Member of the Iowa House of Representatives from the 26th district
- In office January 13, 1997 – January 13, 2003
- Preceded by: Patricia Harper
- Succeeded by: Polly Bukta

Personal details
- Born: May 7, 1948 (age 78) Saint Paul, Minnesota, U.S.
- Party: Democratic
- Alma mater: North Iowa Area Community College (A.A.); University of Northern Iowa (B.A.)
- Occupation: Retired - John Deere
- Website: Dotzler's website

= William Dotzler =

American politician

William Anthony Dotzler Jr. (born May 7, 1948) is the Iowa State Senator from the 31st District. A Democrat, he has served in the Iowa Senate since 2003 and previously served as assistant majority leader.

==Early life and education==

Dotzler went to Cedar Falls High School, graduating in 1966. He then received his A.A. from North Iowa Area Community College in 1969. Dotzler then served in the United States Army Office of Military Intelligence for three years, serving one tour in Germany. Upon returning, Dotzler enrolled in the University of Northern Iowa, receiving his B.A. in Biology in 1975.

==Iowa House and Senate==

Dotzler had previously been a member of the Iowa House of Representatives, representing the 26th District from 1997 to 2003, and then was elected to the Iowa Senate in 2003, succeeding John Jensen.

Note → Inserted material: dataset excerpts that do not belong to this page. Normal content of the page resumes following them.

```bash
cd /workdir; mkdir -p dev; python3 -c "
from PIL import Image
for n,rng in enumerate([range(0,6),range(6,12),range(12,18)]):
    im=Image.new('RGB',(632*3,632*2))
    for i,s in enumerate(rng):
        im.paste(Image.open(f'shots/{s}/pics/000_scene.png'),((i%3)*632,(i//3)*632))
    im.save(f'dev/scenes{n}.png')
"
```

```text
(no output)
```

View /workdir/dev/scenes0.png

Dotzler was re-elected in 2006 with 11,782 votes (70%), defeating Republican opponent Jim Buschkamp.

In 2007, Dotzler was instrumental in helping to pass tax incentives aimed at technology companies, such as Google and Microsoft, to build a facility in Iowa and invest millions of dollars in the state. The legislation gave companies tax breaks on sales tax from utility bills and property tax breaks.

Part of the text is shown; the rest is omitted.